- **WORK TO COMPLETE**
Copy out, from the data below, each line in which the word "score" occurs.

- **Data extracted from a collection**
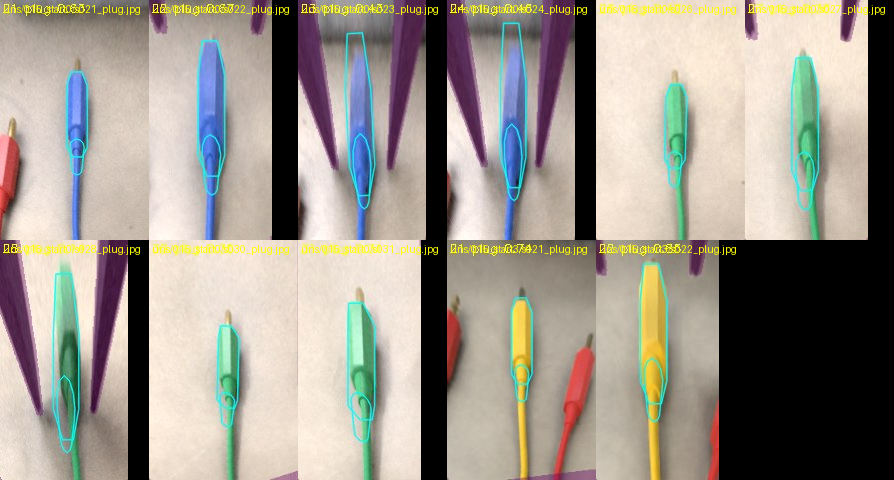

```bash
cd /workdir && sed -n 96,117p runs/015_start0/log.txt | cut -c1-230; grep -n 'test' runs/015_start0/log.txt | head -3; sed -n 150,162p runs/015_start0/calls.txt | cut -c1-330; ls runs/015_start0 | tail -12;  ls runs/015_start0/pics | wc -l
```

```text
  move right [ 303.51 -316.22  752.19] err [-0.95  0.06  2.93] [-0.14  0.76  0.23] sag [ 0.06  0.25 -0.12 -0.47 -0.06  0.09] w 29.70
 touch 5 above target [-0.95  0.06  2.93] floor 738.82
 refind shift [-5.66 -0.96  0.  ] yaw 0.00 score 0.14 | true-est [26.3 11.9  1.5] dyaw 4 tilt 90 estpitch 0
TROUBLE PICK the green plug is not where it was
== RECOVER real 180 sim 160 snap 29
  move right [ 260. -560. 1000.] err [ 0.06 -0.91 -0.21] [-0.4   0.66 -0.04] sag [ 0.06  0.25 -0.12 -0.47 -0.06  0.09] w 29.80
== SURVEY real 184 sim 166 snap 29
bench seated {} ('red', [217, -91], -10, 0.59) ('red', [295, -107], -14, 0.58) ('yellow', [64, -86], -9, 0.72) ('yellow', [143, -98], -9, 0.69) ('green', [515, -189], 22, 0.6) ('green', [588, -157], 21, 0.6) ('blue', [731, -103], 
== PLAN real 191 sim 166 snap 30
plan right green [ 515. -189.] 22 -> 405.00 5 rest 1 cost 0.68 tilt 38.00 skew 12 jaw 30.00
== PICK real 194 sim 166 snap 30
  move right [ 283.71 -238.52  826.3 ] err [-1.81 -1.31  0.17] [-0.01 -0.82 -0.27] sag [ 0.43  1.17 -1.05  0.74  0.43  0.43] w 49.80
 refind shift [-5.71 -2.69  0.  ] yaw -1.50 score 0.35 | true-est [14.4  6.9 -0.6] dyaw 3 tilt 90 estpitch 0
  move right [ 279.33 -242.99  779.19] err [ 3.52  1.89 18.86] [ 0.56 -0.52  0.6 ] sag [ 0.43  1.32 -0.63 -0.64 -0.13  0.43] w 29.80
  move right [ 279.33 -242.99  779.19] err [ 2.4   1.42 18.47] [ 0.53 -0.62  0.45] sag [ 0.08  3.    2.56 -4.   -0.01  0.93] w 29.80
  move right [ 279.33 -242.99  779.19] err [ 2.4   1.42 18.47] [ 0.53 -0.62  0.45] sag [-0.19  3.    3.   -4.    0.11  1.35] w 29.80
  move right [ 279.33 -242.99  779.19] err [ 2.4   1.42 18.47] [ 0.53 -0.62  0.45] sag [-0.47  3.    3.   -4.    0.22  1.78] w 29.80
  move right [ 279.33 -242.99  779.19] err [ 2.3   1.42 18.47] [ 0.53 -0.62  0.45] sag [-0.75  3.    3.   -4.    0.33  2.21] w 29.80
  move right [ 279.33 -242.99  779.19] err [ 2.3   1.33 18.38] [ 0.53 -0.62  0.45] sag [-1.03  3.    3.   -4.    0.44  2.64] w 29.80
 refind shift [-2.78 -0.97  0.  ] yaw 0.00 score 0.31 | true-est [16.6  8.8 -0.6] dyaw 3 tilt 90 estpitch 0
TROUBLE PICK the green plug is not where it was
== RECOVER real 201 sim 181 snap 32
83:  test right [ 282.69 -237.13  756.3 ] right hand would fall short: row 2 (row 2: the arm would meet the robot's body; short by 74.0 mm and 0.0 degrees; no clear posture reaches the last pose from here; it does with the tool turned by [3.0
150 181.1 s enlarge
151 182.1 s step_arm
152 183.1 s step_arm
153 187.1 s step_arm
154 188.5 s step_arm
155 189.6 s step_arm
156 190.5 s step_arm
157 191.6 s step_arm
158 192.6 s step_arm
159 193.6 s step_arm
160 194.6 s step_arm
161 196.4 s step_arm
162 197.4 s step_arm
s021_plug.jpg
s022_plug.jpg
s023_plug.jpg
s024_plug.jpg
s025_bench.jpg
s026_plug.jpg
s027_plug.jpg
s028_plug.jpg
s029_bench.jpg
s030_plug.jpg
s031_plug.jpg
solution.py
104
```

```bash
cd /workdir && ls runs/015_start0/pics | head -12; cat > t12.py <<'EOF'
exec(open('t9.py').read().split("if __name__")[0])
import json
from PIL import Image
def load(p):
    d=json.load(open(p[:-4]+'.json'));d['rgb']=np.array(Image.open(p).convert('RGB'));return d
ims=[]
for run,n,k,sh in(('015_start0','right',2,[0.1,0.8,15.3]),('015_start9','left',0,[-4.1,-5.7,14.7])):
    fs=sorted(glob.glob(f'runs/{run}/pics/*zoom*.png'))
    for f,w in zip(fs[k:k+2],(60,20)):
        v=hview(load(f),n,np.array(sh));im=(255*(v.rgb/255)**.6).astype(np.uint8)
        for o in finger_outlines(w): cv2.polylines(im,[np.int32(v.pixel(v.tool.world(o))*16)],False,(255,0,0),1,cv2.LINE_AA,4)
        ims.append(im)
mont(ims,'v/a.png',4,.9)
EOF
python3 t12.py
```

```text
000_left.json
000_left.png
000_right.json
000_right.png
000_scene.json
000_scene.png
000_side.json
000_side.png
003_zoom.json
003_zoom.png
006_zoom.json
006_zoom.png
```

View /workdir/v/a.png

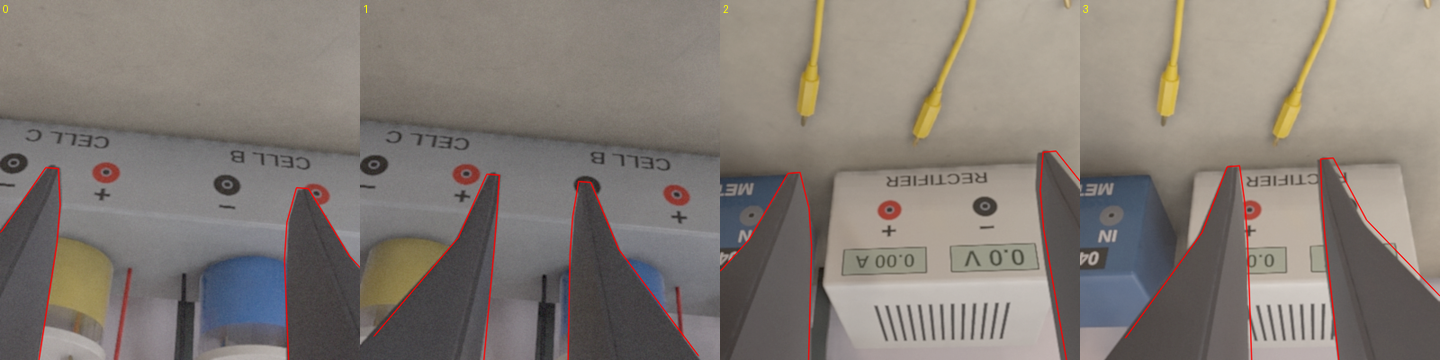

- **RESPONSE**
 refind shift [-5.66 -0.96  0.  ] yaw 0.00 score 0.14 | true-est [26.3 11.9  1.5] dyaw 4 tilt 90 estpitch 0
 refind shift [-5.71 -2.69  0.  ] yaw -1.50 score 0.35 | true-est [14.4  6.9 -0.6] dyaw 3 tilt 90 estpitch 0
 refind shift [-2.78 -0.97  0.  ] yaw 0.00 score 0.31 | true-est [16.6  8.8 -0.6] dyaw 3 tilt 90 estpitch 0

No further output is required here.